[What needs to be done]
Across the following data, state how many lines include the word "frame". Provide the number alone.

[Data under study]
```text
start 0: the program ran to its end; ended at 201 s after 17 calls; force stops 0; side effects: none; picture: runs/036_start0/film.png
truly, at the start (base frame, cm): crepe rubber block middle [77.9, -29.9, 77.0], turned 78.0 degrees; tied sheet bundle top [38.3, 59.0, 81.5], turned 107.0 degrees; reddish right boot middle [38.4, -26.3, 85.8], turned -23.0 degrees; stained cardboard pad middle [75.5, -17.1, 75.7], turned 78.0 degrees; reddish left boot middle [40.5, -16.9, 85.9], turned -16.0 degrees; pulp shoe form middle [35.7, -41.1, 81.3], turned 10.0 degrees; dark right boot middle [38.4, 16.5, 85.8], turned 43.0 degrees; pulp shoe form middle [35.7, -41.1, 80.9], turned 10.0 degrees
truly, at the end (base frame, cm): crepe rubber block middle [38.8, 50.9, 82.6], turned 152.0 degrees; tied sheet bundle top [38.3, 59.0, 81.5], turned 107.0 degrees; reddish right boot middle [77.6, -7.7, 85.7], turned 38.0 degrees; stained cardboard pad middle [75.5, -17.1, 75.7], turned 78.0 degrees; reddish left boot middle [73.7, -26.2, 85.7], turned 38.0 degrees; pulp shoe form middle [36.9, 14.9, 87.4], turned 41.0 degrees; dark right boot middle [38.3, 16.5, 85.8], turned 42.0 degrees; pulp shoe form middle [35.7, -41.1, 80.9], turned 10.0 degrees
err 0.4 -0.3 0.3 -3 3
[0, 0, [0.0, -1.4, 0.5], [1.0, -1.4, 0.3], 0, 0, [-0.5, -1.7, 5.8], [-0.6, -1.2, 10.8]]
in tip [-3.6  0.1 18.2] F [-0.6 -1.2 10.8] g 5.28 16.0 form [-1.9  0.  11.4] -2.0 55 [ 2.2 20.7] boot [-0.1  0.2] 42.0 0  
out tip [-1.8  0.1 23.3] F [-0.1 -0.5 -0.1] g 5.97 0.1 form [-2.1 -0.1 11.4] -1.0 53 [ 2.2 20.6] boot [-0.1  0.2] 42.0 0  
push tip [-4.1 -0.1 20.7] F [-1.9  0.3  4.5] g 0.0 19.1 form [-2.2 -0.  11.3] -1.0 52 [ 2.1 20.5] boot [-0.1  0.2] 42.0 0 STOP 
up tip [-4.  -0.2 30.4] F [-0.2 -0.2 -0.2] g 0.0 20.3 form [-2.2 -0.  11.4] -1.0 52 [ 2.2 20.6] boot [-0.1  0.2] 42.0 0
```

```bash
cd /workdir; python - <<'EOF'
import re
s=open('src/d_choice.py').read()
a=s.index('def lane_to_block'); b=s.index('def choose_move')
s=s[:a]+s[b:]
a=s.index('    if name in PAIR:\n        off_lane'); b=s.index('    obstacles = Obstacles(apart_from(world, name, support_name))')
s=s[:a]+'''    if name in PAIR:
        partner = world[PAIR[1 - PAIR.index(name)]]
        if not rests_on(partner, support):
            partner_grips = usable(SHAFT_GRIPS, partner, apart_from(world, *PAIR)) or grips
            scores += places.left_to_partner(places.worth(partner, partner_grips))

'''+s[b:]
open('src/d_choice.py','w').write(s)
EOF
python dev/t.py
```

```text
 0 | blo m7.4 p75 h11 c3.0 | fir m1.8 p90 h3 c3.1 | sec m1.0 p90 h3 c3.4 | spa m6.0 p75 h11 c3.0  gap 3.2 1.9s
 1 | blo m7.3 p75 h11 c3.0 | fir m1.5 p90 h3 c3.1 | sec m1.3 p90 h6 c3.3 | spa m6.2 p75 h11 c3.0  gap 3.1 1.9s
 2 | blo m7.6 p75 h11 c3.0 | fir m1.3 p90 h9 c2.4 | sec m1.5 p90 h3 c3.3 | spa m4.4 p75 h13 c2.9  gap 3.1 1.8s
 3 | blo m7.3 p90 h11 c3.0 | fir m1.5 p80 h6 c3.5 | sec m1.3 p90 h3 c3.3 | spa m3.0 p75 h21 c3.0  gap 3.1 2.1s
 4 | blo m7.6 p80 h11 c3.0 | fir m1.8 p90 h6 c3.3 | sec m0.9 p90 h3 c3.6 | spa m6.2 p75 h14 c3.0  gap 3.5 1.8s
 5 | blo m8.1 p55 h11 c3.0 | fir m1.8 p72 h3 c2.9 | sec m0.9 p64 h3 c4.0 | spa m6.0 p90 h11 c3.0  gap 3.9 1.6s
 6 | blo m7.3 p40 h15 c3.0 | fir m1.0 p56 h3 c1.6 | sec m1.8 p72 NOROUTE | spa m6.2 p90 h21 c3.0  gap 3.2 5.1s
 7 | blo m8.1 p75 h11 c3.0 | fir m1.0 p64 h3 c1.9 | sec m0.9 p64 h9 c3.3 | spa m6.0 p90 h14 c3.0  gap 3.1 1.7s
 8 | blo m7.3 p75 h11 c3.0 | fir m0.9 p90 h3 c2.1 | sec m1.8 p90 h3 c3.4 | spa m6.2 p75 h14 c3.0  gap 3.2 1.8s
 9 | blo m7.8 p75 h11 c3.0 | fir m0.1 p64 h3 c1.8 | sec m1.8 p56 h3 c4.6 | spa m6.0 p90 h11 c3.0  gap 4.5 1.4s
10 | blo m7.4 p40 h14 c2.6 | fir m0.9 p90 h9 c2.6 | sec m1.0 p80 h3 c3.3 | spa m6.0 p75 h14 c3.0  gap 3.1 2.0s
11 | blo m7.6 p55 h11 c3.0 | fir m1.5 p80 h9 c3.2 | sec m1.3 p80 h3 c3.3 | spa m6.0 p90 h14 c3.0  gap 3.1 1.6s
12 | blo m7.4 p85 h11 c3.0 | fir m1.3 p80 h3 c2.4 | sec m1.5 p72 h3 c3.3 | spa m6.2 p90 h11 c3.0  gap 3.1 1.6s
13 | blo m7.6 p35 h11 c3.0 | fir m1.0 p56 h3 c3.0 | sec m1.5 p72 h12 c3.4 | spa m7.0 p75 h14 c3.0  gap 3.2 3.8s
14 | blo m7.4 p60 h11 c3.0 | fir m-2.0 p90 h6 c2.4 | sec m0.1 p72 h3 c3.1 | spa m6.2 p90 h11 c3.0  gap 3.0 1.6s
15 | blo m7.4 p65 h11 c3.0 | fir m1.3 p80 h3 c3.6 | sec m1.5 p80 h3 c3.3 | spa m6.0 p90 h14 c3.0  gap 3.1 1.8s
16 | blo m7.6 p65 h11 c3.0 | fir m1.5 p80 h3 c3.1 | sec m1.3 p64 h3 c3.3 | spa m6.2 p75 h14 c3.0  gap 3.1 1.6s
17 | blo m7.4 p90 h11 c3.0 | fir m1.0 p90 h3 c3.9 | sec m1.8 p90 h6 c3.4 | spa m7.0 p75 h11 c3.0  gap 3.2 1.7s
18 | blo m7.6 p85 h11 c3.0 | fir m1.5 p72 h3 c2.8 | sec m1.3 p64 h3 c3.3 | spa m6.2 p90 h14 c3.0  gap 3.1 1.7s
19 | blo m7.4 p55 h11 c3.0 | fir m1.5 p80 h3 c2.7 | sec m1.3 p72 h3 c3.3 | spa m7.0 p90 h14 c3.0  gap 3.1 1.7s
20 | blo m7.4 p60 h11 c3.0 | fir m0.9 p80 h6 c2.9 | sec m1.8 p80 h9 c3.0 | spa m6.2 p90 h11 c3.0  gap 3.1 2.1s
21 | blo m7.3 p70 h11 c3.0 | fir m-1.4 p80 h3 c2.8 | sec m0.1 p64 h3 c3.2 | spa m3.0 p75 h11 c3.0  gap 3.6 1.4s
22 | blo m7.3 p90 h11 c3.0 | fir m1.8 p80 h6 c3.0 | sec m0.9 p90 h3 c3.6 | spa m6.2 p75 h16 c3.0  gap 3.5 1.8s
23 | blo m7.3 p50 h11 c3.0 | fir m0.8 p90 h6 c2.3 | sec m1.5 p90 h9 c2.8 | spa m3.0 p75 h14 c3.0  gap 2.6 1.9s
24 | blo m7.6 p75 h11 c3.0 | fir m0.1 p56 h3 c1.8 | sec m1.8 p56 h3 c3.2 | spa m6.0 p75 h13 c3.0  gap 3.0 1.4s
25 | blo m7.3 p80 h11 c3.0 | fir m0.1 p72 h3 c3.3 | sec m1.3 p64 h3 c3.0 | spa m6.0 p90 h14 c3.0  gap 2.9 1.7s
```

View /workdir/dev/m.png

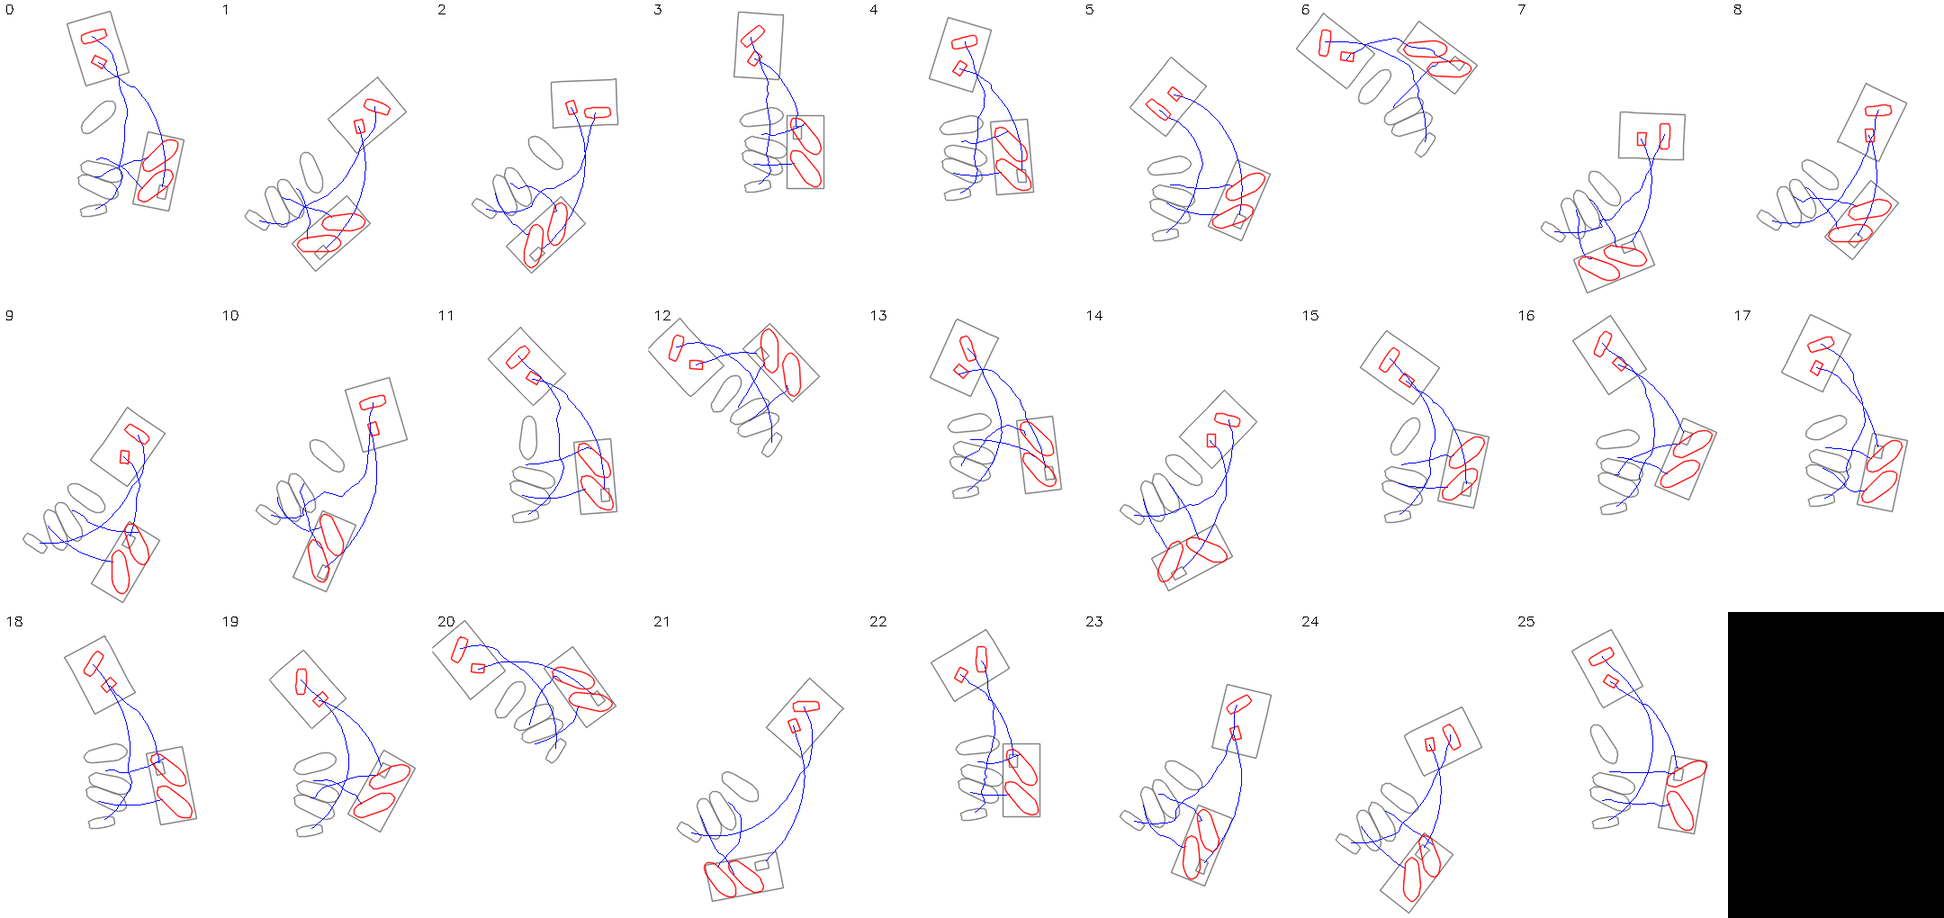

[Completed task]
2